Where Edmundson falters is in conveying the extent of their passions. They've scarcely met and exchanged pregnant glances before Thérèse and Laurent are off on their torrid fling, which is an unconvincing compression of the action. It's as if we're intended to accept that Laurent's innate smolder is sufficient for catapulting four people into this chaos, and I'm not sure it is. Edmundson establishes mostly through supposition that Thérèse is stifled and Laurent is her free-wheeling cure, but we don't see enough of them either alone or together to make those judgments for ourselves. If, as seems to be the case, we're to view things as if from behind Thérèse's eyes, Camille and Madame appear too caring for us to believe much has been lost.

If this is the case, most of Knightley's approach does not make much sense. Don't misunderstand: She dives into Thérèse with a terrifying intensity, projecting from her first seconds onstage the burned-out despondency the woman feels at being forced into a relationship with a man she can't stand. Later, as required, she adjusts her focus to develop that same base trait into erotic abandon and eventually blood-coursing fear. It's detailed, complete work that carves out a sweeping journey, with no seams that I could detect along the way.


Keira Knightley and Judith Light
Photo by Joan Marcus

But if Thérèse is the heroine of her own tragedy, she keeps her own worthiness of being so too locked away to do any good. We need to see why this woman forces her way out of one cage and into another, what she sees in herself that she's compelled to keep hidden. And that doesn't come through. Knightley is best known as the fierce-willed Elizabeth Swann in Disney's Pirates of the Caribbean movies, and more of that take-charge persona would enhance—and, more important, explain—what is otherwise an impressive technical, if not probing, performance.

The other actors have easier tasks, and meet their challenges more readily. Ryan's blend of smokiness, rage, and need imbues Laurent with the proper air of dangerous mystery, and Ebert makes Camille exactly the kind of simpering nonentity Thérèse views, not worrying at all about making him likable to us. As Camille's friends, Jeff Still, David Patrick Kelly, and Mary Wiseman correctly reflect the broader battle of the sexes that mirrors the one between the three leads, but don't build little on their characters' utilitarian functionality.

Light shows how it should be done, barreling on with a razor-edged portrayal of perhaps the ultimate woman who cannot be kept down. Madame suffers even more than Thérèse—she spends most of the second act confined to a wheelchair—but Light keeps the flames burning throughout, demonstrating that Madame is the only one who can or will define herself. In doing so, she lets Madame transcend the expectations of the age and the people around her and become greater even as she's smothered as well.

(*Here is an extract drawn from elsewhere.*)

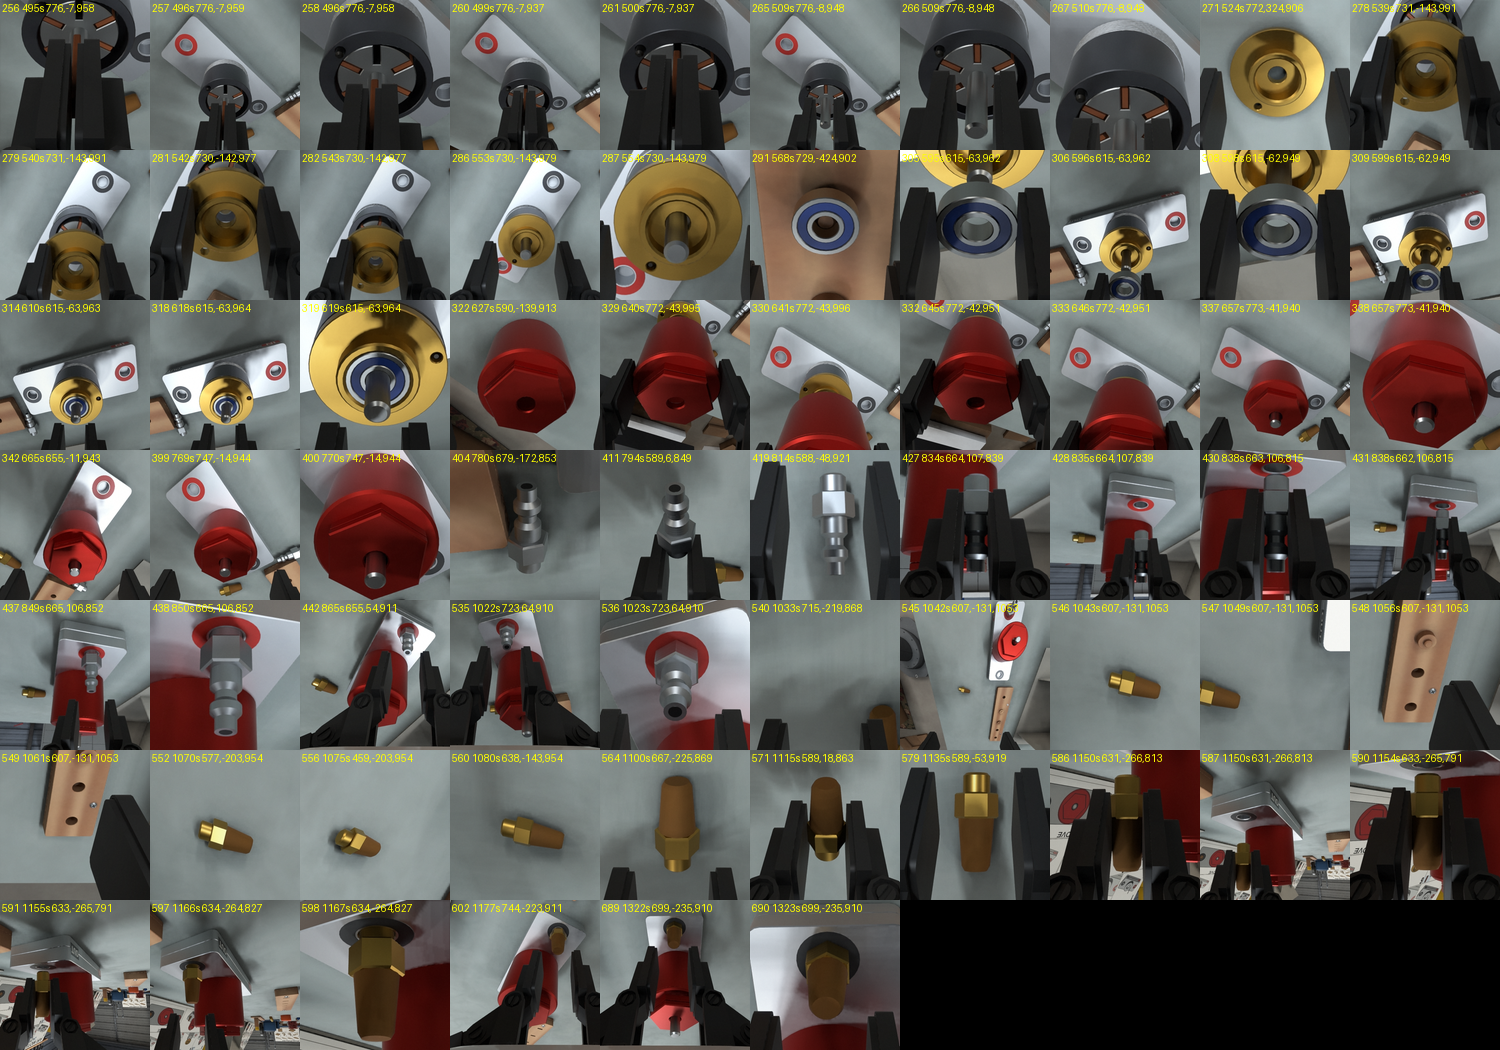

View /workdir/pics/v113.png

We come to know Madame intimately from the inside out, which only highlights what we need but don't always receive elsewhere. Edmundson has done Zola proud in some ways (more so than the 2001 David Thompson–Harry Connick, Jr. musicalization of his novel, Thou Shalt Not), but her play would attain the next level of accomplishment if she embodied the ideals of both him and his title character more fully. The broad strokes are here for a transporting portrait, but what supports them needs to plunge us into the depths and not water down all the essential heat.